Tsunami 100 Meter Hantam Ambon: 2.000 Lebih Tewas, Warga Mengira Hari Kiamat

Avatar of lpkpkntb
Tsunami
Foto: Ilustrasi Tsunami. (Dok. Undrak.org )

Ambon, — Gempa bumi dahsyat disusul tsunami ekstrem melanda Ambon pada Sabtu malam, 17 Februari 1674.

Peristiwa tragis ini menjadi catatan pertama bencana tsunami dalam sejarah Nusantara, sebagaimana didokumentasikan oleh Georg Eberhard Rumphius, naturalis asal Jerman yang mengabdi di Ambon saat itu.

“Gempa Ambon 1674 merupakan gempa dan tsunami dahsyat pertama dalam catatan Nusantara,” ungkap Daryono, Direktur Gempa Bumi dan Tsunami BMKG dalam webinar Peringatan Tsunami Ambon 1674, Selasa (18/2/2025).

Rumphius mencatat, gempa terjadi sekitar pukul 19.30 waktu setempat, saat langit cerah tanpa angin. Lonceng-lonceng Kastil Victoria berdentang sendiri, lalu tanah berguncang hebat dan bergerak seperti lautan. “Orang-orang berjatuhan, dan seluruh garnisun VOC berlari ke lapangan terbuka, berharap selamat,” tulisnya.

Namun, harapan pupus ketika air laut tiba-tiba naik dan menyapu daratan.

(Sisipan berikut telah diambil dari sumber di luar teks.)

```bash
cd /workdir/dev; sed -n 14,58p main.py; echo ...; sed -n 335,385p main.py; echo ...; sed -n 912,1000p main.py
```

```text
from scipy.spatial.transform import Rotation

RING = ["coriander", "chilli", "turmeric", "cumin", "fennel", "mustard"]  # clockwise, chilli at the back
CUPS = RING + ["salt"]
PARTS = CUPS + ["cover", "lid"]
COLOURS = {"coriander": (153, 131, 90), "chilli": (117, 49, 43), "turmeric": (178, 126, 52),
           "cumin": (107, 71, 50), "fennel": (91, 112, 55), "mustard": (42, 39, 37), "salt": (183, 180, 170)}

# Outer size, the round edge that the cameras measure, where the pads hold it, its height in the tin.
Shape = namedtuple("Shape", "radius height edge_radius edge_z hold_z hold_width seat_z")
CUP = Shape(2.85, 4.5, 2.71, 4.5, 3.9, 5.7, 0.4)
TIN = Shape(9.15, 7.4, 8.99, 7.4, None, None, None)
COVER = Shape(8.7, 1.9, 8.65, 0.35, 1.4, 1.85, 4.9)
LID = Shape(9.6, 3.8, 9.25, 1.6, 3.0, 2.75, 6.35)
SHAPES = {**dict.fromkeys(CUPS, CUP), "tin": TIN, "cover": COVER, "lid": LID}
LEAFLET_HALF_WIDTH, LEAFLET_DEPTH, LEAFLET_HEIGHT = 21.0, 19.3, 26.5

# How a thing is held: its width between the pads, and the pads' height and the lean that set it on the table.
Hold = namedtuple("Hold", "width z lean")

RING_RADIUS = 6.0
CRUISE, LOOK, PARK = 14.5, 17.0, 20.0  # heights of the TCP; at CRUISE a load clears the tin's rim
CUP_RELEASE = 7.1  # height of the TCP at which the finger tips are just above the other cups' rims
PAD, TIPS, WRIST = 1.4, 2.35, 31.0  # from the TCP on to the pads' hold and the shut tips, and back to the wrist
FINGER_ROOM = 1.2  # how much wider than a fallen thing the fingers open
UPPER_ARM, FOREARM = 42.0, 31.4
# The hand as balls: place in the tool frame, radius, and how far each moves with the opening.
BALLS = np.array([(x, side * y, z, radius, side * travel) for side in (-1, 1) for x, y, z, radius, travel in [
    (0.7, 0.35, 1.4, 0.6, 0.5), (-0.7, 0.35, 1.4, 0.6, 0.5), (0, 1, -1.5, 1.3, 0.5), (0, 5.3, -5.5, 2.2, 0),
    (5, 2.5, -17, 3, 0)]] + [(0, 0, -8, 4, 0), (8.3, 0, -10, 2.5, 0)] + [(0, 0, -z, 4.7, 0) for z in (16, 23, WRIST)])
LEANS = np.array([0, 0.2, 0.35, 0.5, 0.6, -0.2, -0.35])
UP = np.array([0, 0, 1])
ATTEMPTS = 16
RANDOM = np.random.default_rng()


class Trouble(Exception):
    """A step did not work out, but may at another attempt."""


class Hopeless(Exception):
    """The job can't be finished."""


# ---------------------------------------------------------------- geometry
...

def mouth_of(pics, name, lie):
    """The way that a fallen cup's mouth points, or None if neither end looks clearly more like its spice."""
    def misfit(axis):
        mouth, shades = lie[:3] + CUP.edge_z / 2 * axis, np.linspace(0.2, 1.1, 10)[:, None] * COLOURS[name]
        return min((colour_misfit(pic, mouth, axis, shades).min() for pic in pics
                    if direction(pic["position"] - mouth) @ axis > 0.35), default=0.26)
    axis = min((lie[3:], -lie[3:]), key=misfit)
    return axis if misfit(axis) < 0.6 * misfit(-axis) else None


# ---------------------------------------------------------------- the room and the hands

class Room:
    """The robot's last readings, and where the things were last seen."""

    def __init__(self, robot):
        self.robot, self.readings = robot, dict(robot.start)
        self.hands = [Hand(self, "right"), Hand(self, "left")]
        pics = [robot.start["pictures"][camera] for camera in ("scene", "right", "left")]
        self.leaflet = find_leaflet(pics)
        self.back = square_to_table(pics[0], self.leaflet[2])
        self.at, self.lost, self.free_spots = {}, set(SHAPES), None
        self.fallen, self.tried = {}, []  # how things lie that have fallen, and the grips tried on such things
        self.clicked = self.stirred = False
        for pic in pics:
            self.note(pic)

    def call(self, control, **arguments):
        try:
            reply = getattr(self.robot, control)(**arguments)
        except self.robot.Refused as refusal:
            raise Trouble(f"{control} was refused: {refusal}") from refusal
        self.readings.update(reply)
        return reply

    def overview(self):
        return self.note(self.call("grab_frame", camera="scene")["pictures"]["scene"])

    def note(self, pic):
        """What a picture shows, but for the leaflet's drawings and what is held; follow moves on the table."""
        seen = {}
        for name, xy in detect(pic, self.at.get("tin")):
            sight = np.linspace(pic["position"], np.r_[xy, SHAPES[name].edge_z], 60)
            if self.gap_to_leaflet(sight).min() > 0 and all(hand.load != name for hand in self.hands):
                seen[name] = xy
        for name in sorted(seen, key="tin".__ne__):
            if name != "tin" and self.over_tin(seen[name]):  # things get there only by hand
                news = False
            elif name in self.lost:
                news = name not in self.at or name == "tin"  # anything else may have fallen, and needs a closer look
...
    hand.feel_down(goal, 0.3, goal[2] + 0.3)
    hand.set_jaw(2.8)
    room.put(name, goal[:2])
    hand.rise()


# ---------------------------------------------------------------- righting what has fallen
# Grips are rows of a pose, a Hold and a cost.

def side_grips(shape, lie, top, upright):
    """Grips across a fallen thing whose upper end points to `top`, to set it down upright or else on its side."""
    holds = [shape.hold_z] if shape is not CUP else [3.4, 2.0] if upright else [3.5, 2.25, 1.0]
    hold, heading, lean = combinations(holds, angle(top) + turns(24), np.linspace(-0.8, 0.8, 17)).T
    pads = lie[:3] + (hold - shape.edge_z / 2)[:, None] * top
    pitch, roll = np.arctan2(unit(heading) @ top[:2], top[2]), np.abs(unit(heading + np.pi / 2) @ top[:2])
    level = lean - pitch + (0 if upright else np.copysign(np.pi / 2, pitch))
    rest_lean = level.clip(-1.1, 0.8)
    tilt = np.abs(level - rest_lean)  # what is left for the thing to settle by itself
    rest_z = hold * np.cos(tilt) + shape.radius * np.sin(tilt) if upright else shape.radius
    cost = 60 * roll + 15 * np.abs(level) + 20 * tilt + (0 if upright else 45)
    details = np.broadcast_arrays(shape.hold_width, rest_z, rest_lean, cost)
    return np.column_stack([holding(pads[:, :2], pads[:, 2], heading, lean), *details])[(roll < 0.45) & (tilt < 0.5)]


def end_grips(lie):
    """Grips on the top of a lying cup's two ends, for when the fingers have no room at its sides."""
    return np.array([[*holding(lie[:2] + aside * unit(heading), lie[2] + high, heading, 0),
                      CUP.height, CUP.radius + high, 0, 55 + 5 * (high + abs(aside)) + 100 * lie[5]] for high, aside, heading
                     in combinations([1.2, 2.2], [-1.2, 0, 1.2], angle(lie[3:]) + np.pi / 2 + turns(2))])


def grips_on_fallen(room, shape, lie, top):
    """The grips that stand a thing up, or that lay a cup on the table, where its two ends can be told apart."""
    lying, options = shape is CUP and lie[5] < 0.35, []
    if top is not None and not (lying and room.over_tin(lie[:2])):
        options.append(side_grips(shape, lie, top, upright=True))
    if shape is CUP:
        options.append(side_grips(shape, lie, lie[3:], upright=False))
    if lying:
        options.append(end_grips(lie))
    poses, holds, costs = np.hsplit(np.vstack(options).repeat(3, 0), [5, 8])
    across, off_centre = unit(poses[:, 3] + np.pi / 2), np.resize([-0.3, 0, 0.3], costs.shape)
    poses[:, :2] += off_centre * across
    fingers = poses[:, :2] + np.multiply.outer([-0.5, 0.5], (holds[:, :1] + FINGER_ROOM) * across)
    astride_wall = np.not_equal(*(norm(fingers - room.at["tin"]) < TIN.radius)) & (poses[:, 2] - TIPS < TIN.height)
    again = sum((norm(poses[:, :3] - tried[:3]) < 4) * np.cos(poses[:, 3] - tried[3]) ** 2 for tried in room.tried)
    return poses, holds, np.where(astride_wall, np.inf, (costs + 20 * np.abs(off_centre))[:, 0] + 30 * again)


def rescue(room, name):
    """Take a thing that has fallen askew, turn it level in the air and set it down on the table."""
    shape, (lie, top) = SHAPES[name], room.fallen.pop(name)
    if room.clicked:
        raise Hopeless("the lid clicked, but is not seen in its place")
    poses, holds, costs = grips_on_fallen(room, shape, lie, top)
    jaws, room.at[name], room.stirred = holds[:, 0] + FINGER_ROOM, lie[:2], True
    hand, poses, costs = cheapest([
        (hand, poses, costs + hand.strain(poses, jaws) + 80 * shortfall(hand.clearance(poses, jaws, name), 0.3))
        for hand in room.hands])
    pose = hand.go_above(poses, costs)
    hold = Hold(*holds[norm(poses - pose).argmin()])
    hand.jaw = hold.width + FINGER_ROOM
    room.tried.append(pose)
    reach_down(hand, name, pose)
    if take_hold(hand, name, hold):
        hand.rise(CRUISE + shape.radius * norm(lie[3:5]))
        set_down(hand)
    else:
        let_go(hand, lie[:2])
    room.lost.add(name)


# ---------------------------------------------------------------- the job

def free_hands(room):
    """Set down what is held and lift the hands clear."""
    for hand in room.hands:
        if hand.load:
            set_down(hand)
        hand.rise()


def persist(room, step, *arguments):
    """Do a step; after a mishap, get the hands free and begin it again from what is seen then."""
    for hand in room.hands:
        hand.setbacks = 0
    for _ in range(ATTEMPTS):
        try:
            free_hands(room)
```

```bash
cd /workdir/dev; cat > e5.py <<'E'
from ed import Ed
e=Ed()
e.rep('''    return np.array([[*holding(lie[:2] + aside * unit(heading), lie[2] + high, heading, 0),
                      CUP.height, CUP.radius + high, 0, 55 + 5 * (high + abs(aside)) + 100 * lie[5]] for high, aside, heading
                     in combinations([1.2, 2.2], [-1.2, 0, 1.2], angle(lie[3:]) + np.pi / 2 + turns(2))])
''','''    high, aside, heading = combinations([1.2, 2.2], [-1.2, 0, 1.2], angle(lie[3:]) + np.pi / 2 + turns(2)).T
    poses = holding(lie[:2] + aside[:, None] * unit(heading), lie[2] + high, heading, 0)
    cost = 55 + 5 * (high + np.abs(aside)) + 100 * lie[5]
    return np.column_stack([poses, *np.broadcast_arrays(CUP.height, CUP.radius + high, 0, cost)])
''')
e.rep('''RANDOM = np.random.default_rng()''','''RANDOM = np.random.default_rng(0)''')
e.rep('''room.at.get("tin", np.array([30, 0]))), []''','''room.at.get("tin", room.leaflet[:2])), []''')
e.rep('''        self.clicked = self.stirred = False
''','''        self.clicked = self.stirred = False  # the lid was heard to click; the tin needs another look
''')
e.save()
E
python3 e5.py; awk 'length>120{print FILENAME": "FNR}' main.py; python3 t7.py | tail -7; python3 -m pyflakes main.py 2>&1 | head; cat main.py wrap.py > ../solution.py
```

Gelombang besar menghantam rumah dan desa-desa. “Air itu melampaui atap rumah dan membawa batuan karang jauh ke darat,” kenang Rumphius. Ia selamat setelah berlari ke tempat tinggi, namun istri dan putrinya menjadi korban.

Penelitian modern memperkirakan gempa tersebut berkekuatan Magnitudo 7,9, diikuti tsunami setinggi hingga 100 meter. Daryono menjelaskan, besarnya gelombang dipengaruhi oleh longsoran pantai yang dipicu gempa, bukan hanya kekuatan gempa itu sendiri.

“Kalau kita bandingkan dengan tsunami Flores 1992 atau Aceh 2004, gelombang di Ambon jauh lebih besar akibat kombinasi gempa dan longsoran,” ujarnya.

Tercatat sebanyak 2.322 jiwa meninggal dunia di Ambon dan Pulau Seram. Tragedi ini menegaskan bahwa longsor bawah laut merupakan salah satu sumber utama tsunami di Indonesia, yang sering luput dari perhatian publik.

Rumphius sendiri dikenang bukan hanya sebagai penyintas, tetapi juga pencatat ilmiah penting. Karyanya Herbarium Amboinense tidak hanya mengulas flora lokal, tetapi juga merekam kejadian geologis besar yang kini menjadi referensi penting dalam sejarah bencana di Indonesia.